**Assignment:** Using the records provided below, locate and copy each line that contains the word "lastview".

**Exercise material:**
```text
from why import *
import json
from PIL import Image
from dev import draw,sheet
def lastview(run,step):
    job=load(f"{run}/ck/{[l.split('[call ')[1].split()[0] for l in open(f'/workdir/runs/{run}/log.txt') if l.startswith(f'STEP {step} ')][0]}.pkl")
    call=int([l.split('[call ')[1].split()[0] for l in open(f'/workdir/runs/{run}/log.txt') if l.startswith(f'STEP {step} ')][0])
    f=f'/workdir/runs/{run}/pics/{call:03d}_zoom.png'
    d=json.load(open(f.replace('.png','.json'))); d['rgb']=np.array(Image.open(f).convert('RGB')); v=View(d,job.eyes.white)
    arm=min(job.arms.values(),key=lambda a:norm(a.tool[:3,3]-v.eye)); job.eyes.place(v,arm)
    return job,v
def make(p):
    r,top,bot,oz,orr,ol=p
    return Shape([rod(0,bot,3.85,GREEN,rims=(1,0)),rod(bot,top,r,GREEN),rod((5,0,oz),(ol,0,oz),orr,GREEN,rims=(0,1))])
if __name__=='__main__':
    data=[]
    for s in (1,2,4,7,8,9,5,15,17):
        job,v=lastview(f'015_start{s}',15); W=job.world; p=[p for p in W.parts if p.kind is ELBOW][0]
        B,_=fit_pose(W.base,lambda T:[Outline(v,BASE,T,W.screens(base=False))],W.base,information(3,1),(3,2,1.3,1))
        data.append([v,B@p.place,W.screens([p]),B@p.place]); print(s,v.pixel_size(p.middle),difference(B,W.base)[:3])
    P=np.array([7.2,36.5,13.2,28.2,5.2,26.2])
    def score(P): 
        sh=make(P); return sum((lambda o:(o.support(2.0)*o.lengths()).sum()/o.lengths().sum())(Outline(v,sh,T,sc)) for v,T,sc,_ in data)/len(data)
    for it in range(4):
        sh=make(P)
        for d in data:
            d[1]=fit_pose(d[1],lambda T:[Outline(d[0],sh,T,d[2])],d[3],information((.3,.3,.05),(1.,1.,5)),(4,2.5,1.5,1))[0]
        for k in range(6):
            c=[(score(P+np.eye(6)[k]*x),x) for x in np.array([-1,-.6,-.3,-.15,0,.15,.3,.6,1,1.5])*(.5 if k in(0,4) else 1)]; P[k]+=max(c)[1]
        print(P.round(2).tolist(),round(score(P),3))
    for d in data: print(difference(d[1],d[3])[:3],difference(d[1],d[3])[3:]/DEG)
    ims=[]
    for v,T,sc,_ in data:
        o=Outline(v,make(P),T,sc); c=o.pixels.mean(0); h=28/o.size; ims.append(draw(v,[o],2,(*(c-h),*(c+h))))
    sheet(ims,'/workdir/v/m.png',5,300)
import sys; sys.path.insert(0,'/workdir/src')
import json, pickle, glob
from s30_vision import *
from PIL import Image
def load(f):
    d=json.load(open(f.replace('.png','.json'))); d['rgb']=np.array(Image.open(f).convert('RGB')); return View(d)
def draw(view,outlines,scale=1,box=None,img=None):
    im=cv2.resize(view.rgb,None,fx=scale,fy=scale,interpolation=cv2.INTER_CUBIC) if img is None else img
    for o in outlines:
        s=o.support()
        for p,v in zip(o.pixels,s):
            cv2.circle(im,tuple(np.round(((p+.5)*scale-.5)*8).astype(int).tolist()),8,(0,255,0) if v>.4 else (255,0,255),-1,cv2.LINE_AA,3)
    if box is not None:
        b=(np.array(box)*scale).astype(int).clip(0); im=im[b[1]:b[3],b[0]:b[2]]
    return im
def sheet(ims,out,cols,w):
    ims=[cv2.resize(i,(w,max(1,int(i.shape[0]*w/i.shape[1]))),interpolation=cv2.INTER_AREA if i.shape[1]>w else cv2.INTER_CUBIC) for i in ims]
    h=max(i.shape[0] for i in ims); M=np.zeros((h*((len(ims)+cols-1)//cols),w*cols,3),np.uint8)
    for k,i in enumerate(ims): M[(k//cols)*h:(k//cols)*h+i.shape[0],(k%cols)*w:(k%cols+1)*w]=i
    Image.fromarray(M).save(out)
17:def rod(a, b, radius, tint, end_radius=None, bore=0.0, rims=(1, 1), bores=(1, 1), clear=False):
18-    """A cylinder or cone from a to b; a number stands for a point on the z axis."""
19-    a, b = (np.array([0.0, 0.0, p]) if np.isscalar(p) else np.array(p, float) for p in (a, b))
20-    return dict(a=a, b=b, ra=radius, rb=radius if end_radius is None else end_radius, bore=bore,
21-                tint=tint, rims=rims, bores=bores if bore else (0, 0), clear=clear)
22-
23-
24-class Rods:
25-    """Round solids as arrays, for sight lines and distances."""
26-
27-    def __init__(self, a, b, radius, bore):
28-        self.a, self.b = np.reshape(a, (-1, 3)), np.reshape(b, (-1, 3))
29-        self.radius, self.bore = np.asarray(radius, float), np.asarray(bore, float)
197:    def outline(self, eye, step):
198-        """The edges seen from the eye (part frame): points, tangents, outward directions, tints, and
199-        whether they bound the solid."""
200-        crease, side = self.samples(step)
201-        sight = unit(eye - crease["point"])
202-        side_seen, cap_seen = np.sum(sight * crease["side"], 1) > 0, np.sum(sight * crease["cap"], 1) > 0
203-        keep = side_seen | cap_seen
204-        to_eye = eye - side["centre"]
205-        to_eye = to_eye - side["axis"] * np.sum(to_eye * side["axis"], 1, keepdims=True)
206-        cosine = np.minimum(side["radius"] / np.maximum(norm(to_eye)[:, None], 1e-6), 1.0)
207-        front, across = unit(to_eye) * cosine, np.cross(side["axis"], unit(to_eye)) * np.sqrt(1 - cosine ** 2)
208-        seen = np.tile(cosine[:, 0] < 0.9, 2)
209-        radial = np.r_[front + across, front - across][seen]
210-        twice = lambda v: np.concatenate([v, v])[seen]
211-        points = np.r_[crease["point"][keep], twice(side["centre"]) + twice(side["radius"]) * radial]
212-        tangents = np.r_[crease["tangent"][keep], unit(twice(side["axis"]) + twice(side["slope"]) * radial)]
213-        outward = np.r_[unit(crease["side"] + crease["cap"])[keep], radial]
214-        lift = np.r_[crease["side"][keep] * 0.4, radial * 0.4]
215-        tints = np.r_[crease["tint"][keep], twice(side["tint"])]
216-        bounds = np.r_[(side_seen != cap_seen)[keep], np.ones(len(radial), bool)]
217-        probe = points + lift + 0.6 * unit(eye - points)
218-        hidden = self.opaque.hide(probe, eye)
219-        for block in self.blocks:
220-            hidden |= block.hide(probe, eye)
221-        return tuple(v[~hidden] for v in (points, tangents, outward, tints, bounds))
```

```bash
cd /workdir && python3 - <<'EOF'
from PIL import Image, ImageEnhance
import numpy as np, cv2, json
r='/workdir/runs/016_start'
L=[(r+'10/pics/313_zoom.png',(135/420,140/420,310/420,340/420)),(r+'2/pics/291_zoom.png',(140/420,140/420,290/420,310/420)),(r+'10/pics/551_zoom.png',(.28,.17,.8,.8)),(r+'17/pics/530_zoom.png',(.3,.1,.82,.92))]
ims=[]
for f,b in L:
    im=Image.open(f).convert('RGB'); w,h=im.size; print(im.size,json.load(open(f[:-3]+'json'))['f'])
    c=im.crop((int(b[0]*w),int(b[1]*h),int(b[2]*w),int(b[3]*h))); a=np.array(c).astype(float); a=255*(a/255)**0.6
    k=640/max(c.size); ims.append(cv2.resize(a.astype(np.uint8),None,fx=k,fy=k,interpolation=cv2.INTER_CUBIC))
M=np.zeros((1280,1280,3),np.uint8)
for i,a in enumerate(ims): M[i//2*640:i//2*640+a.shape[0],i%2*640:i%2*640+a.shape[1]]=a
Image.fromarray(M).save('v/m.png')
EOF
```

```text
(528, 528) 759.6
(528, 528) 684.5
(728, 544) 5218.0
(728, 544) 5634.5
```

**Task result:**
def lastview(run,step):
        job,v=lastview(f'015_start{s}',15); W=job.world; p=[p for p in W.parts if p.kind is ELBOW][0]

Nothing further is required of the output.